Perhaps we should stop prevaricating and making excuses, and just do as Jesus says, then. So line up in twos, please; our mission to Alston begins at the end of the service! What do you mean, you have plans for Sunday afternoon? Stop quibbling! Remember last week’s gospel about not turning your hand from the plough! You don’t need purse, bag and sandals. We’re about to be sent out to proclaim that the Kingdom of God is near! The garden can wait! There are more important harvests than mowing the lawn!
This can’t be right either, can it? If it were, we’d be off on a mission every three years at the beginning of July, when this gospel reading comes round again in the lectionary: year C, proper nine. Whilst we recognise that the writers of the Bible are inspired, I’m not sure we accord such authority in the compilers of the lectionary, who selected this passage for today. Simply ripping a Bible text from the page and treating it as a direct instruction from on high can lead to all kinds of disasters: you’ll remember the story of the person who sought guidance from the Bible with a blindfold and a pin? Opening the Bible at random, his finger lighted upon Matthew 27:5, ‘Judas went and hanged himself.’ Thinking this a little less than helpful, he tried again, turned on a few pages, jabbed his finger once more, and opened his eyes to read Luke 10:37. ‘Go and do likewise.’
Spiritualising the readings on the one hand, or ripping them out of context on the other: neither of these seems to be a very helpful way forward. So how can we connect with our weekly readings? Sometimes the lessons do speak directly to our hearts. We meet a character in one of the gospels, whose experience or outlook parallels our own. And the way Jesus meets with this person and treats with them affects us directly. The peace, the forgiveness, the challenge he offers them, he offers us also; and we cannot but respond. If Jesus is risen from the dead two thousand years ago, he is risen from the dead now, and that changes me and changes the life I lead. The dramas we see played out on the biblical stage help us reflect on our own lives and relationships, and perhaps seek changes. We are encouraged, or convicted, or moved to tears by what Paul and the other epistle writers pen to the early church congregations in the first years of the church’s life.

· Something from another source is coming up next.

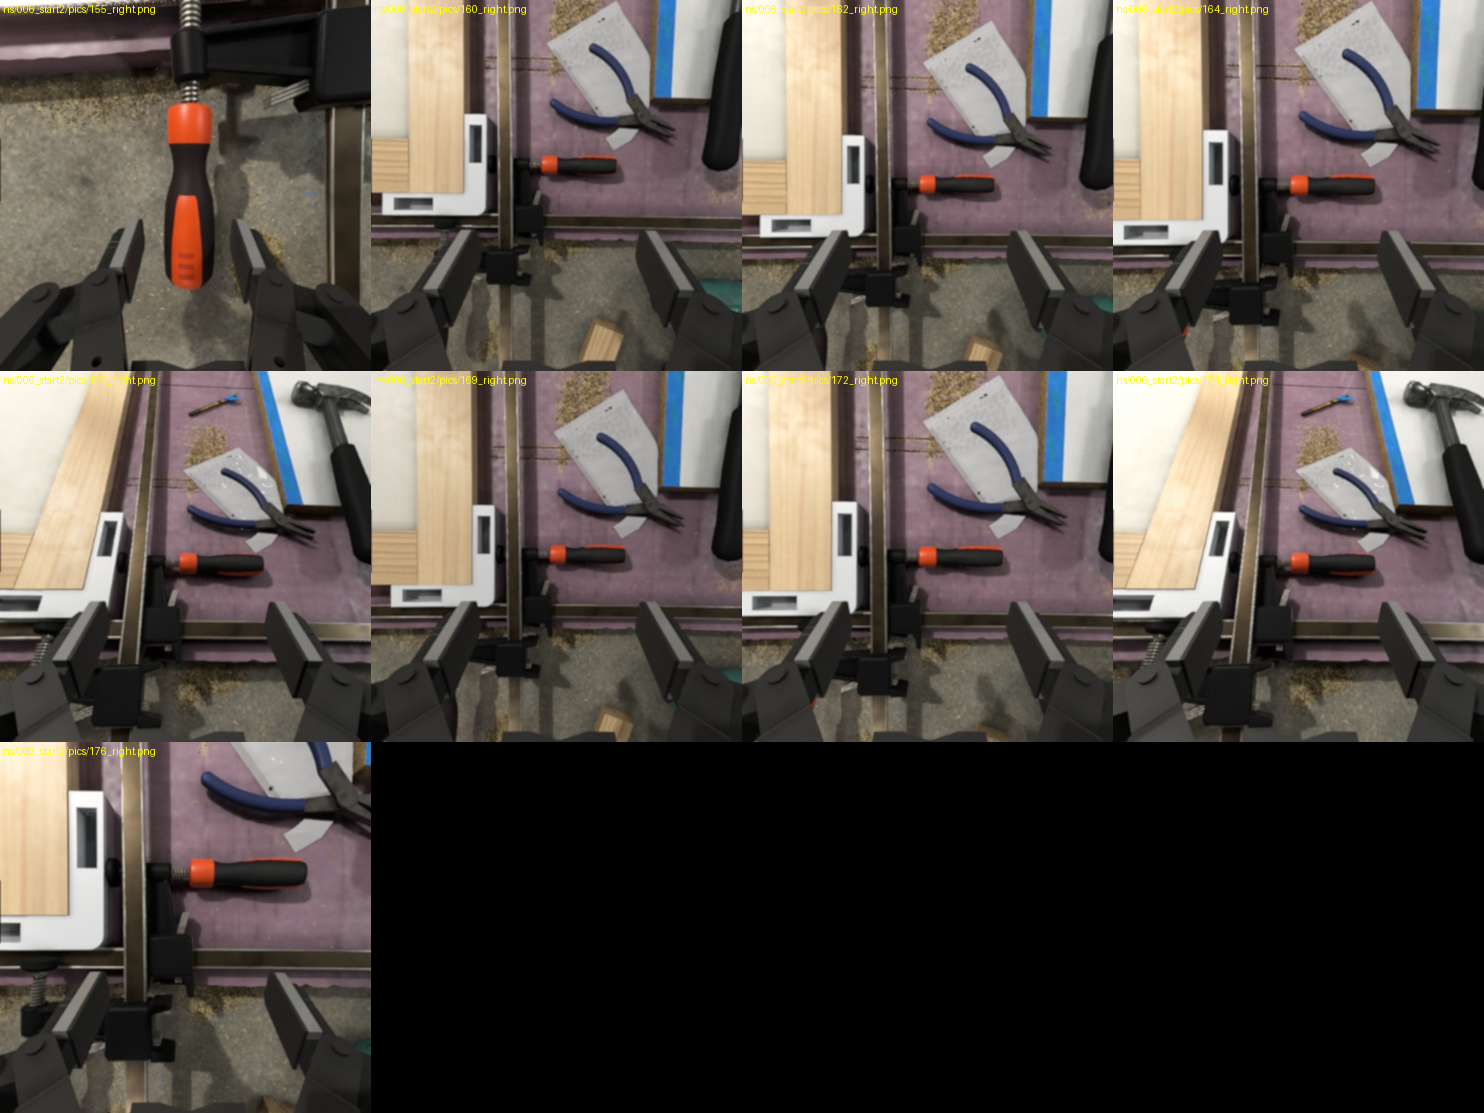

But we don’t have a Damascus Road encounter every single week! Sometimes it is more of a struggle. A struggle not to misinterpret what we hear. A struggle not to shrug off the comfort offered. A struggle not to shrug off the challenge posed. And sometimes, we have to struggle to fit the particular readings we’ve heard into their historical setting before we can appreciate what they might mean for us.
Isaiah’s concern for his sorrowing, disillusioned people: this might not be our circumstance right now, but it has been, for God’s people, at different points in history. Paul writing to new Christians, throwing off an old way of life: quite a good passage to think about, if your church family is made up of students. Jesus reaching this particular stage of his ministry: inspiring, enabling, trusting his disciples with the message of his love? It might not be that he sends us out from church this morning into the wilds of Northumberland as he did with the seventy into the wilds of Galilee. But he does still inspire us, enable us and trust us.
We hear three short readings in our service each week. The struggle is to see how and where they fit into the whole story of God and his people, where they appear in the bigger picture. But it is a struggle worth struggling with.